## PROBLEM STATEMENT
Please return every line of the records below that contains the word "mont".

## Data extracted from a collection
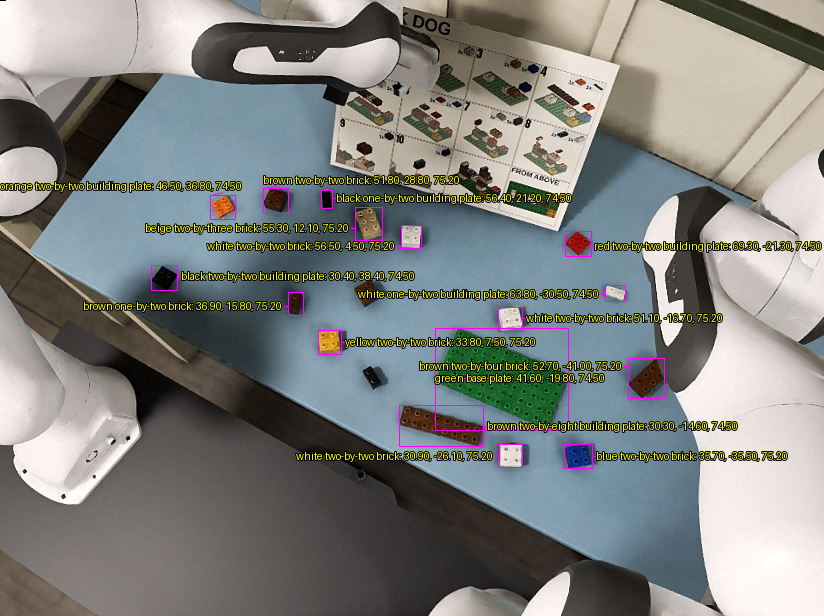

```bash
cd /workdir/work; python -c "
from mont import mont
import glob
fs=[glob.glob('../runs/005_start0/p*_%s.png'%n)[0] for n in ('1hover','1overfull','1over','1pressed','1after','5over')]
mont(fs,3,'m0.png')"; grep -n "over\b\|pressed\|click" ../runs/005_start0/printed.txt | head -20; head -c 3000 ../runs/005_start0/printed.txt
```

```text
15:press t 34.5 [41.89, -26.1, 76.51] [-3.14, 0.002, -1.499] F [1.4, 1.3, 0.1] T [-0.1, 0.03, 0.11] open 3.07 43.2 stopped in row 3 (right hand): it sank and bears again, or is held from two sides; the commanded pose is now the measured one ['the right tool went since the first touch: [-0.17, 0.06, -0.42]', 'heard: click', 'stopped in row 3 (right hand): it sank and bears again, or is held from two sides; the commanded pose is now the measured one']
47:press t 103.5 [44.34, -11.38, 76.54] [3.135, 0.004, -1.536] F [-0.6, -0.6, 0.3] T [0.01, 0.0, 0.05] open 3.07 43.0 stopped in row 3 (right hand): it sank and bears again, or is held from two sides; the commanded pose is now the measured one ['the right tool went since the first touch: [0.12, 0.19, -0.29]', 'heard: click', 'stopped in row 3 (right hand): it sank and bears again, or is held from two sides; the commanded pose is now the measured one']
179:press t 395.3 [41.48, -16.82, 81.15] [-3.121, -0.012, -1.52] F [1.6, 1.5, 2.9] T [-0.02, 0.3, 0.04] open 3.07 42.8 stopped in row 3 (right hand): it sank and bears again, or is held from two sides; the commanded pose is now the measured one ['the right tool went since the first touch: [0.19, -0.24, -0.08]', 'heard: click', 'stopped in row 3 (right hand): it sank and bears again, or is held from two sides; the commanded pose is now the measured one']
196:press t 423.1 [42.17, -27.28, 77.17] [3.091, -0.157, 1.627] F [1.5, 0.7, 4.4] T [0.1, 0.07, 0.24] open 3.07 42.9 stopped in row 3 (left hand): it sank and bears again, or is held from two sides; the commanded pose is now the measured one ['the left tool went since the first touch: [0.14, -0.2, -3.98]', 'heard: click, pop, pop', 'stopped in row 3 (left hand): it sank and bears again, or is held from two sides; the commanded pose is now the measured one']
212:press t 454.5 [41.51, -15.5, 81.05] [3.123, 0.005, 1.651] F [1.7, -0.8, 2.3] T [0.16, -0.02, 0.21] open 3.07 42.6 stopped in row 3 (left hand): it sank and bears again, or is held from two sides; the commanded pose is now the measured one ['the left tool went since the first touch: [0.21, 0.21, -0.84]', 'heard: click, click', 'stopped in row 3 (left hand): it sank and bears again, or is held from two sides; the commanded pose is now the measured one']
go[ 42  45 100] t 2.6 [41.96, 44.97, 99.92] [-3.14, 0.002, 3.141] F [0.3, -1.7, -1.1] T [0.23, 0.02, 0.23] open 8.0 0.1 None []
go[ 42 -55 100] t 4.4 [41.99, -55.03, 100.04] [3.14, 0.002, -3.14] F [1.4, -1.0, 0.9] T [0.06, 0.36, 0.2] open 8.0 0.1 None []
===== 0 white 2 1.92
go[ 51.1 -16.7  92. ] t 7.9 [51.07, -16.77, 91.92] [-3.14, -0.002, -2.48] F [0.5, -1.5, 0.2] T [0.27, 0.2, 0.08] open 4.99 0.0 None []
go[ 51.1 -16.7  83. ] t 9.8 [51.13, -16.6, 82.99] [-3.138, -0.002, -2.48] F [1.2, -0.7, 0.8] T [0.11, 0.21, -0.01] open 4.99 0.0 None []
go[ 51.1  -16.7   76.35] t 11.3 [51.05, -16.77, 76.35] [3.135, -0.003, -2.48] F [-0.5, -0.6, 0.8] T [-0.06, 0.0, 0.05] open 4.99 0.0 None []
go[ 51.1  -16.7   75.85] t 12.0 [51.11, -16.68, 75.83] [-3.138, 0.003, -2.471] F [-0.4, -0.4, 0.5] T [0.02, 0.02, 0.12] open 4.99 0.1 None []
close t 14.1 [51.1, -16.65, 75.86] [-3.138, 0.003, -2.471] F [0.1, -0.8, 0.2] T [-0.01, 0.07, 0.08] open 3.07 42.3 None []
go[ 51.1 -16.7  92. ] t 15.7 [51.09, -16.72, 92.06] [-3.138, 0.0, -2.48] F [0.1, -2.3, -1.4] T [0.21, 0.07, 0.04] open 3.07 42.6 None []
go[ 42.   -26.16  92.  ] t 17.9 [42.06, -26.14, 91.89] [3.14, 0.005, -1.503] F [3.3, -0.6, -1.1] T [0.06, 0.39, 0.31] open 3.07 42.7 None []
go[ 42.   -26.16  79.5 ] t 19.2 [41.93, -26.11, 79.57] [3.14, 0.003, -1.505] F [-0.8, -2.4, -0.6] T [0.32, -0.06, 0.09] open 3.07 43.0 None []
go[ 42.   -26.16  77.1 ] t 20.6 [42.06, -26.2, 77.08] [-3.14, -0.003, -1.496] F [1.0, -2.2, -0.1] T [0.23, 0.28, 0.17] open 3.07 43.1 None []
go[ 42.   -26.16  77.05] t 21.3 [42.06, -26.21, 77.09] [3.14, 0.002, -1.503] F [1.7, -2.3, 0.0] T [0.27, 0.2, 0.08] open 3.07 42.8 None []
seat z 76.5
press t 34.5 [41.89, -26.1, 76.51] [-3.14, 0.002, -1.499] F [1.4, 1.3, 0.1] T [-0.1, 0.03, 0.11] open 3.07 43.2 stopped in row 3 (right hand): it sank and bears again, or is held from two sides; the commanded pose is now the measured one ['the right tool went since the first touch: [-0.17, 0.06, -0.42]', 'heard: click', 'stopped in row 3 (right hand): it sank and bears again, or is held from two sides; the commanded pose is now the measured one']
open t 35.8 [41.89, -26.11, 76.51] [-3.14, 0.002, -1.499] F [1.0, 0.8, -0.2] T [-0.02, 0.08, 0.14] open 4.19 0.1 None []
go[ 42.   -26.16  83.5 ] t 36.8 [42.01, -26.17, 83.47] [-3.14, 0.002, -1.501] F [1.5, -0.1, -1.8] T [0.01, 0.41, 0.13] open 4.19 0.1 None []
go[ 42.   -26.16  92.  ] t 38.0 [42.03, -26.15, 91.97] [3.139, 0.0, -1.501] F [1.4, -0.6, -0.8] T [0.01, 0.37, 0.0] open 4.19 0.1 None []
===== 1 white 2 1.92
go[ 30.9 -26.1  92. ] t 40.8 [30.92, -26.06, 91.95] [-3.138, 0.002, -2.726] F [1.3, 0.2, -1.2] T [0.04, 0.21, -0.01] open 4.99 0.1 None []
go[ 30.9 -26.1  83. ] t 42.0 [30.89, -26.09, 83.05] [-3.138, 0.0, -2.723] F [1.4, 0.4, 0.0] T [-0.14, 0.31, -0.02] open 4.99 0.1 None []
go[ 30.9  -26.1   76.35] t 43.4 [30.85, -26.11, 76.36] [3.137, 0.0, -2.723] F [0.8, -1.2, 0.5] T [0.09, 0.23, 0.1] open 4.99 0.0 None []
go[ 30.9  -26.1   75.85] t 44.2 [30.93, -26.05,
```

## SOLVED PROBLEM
from mont import mont
mont(fs,3,'m0.png')"; grep -n "over\b\|pressed\|click" ../runs/005_start0/printed.txt | head -20; head -c 3000 ../runs/005_start0/printed.txt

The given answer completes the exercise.